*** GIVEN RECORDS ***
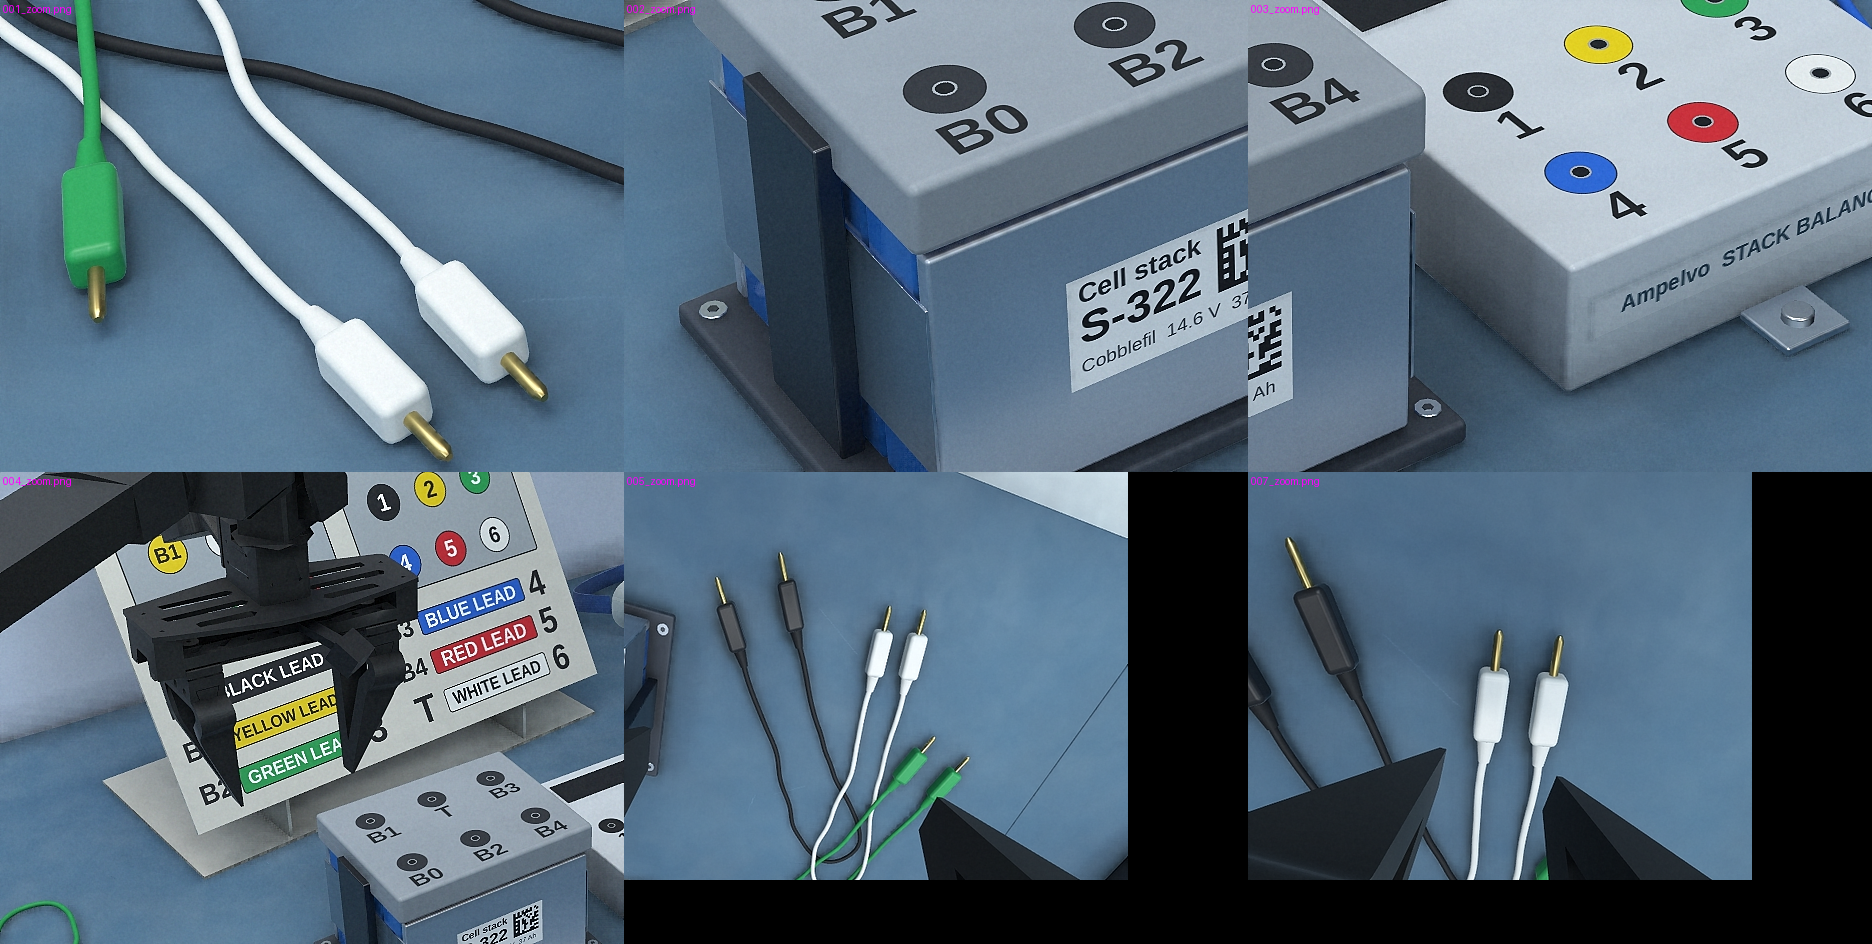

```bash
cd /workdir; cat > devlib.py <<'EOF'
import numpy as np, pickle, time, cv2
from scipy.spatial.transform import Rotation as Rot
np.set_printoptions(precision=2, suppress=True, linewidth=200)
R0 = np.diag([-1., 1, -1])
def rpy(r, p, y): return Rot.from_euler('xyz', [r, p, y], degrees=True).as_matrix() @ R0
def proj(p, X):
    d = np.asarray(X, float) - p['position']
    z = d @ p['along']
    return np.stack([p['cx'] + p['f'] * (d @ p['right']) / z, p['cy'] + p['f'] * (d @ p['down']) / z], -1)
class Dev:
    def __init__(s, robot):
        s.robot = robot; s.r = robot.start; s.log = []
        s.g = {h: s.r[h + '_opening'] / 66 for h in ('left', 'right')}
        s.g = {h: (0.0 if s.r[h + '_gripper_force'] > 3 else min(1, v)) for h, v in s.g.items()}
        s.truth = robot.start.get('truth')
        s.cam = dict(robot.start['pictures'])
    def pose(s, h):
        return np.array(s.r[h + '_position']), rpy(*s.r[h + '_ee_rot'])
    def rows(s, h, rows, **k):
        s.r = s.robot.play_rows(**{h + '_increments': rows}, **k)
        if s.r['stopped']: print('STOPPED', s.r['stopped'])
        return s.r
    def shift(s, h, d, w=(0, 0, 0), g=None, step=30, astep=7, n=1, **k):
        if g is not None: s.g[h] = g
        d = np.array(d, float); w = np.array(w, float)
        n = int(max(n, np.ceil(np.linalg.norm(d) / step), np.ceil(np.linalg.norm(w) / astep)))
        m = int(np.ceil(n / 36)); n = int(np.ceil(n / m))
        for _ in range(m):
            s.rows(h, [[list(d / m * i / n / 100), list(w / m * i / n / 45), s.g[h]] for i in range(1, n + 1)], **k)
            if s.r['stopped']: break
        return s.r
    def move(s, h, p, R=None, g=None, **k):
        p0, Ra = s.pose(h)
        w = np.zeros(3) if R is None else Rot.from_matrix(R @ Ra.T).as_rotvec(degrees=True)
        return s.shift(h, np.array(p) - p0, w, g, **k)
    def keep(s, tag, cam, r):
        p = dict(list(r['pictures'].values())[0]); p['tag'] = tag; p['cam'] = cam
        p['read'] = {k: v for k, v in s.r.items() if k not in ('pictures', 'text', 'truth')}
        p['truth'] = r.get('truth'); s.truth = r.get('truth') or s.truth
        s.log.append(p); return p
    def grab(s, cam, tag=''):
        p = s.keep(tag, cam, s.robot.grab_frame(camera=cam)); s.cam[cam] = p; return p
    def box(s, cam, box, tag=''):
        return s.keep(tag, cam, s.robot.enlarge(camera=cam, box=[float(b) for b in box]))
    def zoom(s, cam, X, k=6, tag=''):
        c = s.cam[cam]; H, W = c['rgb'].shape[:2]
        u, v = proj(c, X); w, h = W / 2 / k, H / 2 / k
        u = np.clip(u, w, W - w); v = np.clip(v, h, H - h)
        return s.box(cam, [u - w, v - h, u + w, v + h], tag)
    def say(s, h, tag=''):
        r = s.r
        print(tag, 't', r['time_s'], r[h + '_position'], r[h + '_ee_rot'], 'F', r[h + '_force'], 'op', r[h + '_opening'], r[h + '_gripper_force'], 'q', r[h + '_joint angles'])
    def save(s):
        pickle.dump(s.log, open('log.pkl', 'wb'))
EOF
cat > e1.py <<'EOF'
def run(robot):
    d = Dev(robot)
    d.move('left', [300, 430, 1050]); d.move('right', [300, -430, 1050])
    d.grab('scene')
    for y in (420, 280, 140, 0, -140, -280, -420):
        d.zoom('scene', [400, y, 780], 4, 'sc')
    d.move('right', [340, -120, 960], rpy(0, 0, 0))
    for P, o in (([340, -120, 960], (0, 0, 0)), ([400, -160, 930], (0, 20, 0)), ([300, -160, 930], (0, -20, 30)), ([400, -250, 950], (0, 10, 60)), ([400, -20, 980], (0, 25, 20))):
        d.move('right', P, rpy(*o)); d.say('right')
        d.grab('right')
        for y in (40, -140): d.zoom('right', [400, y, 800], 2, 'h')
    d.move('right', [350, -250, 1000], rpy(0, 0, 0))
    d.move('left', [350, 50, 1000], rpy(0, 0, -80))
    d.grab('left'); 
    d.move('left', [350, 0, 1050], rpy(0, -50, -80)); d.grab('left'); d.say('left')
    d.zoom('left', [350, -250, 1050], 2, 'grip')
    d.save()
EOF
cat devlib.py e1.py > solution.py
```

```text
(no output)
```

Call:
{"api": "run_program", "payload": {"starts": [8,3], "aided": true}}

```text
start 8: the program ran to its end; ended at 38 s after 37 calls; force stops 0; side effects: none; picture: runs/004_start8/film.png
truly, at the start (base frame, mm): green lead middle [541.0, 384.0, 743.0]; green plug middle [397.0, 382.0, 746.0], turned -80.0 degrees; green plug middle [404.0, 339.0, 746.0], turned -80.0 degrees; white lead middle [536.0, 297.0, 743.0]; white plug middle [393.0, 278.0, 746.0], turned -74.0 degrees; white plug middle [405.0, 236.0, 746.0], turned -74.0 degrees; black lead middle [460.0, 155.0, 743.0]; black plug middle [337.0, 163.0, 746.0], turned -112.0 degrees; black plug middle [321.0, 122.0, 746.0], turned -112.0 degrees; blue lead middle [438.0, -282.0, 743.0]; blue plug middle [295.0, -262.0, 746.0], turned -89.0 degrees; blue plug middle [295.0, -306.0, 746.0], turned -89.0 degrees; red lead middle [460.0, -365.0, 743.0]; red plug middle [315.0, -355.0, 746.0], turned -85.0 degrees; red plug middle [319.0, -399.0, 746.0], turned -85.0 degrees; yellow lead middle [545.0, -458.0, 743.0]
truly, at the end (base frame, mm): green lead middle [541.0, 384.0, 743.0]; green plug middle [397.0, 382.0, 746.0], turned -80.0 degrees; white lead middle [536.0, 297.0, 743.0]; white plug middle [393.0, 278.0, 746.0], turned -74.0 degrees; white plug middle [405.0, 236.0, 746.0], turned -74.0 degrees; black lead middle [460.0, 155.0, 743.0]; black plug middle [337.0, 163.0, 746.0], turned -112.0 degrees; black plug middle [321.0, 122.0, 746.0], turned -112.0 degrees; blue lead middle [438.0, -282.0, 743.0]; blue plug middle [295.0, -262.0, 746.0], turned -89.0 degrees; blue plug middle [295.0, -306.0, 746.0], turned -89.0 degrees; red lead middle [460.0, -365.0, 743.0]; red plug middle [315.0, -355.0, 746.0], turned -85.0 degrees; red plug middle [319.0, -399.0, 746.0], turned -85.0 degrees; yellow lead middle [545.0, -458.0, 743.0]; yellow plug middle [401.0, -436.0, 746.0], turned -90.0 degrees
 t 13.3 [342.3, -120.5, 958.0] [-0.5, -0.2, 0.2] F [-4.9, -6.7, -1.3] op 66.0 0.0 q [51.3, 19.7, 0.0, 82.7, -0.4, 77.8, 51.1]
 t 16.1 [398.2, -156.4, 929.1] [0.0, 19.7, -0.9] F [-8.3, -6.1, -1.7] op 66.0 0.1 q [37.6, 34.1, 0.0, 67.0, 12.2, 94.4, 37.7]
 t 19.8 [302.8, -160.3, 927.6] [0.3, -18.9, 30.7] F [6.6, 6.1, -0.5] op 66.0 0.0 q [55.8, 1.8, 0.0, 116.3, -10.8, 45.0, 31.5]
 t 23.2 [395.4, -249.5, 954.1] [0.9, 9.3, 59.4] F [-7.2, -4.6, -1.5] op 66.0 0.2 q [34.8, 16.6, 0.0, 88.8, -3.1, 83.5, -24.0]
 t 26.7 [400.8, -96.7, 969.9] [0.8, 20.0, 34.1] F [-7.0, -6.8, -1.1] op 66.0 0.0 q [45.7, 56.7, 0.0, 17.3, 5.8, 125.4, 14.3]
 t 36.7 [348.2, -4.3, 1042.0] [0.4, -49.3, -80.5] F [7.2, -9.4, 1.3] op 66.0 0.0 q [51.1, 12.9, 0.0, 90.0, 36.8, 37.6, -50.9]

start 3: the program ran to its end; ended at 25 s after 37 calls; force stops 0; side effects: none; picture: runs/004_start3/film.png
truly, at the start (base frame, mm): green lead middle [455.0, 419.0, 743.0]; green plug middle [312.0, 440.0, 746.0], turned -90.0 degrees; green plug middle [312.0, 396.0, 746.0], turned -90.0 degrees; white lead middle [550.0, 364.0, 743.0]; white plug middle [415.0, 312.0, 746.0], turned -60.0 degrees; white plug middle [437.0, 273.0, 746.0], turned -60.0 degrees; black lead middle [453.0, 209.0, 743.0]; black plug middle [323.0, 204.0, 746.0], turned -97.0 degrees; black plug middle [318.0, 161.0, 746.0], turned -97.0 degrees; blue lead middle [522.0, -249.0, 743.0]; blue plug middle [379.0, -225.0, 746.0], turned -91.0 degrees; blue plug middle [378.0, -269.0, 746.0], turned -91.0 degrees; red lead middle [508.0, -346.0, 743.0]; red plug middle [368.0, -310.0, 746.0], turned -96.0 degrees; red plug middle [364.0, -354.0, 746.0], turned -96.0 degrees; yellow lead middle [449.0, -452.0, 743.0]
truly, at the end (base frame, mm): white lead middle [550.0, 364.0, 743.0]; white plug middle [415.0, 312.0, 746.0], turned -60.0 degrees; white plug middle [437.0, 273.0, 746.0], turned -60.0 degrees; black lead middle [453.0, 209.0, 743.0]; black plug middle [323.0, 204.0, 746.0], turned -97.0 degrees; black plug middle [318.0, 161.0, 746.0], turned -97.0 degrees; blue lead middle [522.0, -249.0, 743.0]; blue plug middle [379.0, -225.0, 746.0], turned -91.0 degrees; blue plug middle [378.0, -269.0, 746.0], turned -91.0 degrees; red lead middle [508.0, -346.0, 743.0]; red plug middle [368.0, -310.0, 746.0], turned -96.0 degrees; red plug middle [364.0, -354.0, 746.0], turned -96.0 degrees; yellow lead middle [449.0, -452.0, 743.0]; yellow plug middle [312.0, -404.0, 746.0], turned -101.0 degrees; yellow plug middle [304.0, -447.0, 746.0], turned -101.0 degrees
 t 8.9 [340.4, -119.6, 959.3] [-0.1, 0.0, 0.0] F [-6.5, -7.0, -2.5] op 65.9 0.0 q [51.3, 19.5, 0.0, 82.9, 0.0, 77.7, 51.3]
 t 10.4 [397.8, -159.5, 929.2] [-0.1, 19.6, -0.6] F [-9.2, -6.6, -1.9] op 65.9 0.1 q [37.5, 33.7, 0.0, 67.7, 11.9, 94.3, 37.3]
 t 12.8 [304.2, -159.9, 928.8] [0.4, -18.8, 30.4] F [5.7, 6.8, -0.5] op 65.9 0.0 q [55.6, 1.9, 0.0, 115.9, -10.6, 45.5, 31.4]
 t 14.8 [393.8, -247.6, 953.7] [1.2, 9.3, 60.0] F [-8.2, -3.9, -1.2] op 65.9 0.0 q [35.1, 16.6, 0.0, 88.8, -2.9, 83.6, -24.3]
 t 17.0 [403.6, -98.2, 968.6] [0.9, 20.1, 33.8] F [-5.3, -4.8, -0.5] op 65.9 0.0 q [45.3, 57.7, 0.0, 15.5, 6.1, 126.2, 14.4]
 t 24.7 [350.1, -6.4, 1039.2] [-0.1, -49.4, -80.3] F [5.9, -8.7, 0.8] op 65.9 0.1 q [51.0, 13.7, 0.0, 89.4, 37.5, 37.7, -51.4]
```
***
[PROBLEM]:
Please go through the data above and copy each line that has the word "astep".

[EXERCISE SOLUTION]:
    def shift(s, h, d, w=(0, 0, 0), g=None, step=30, astep=7, n=1, **k):
        n = int(max(n, np.ceil(np.linalg.norm(d) / step), np.ceil(np.linalg.norm(w) / astep)))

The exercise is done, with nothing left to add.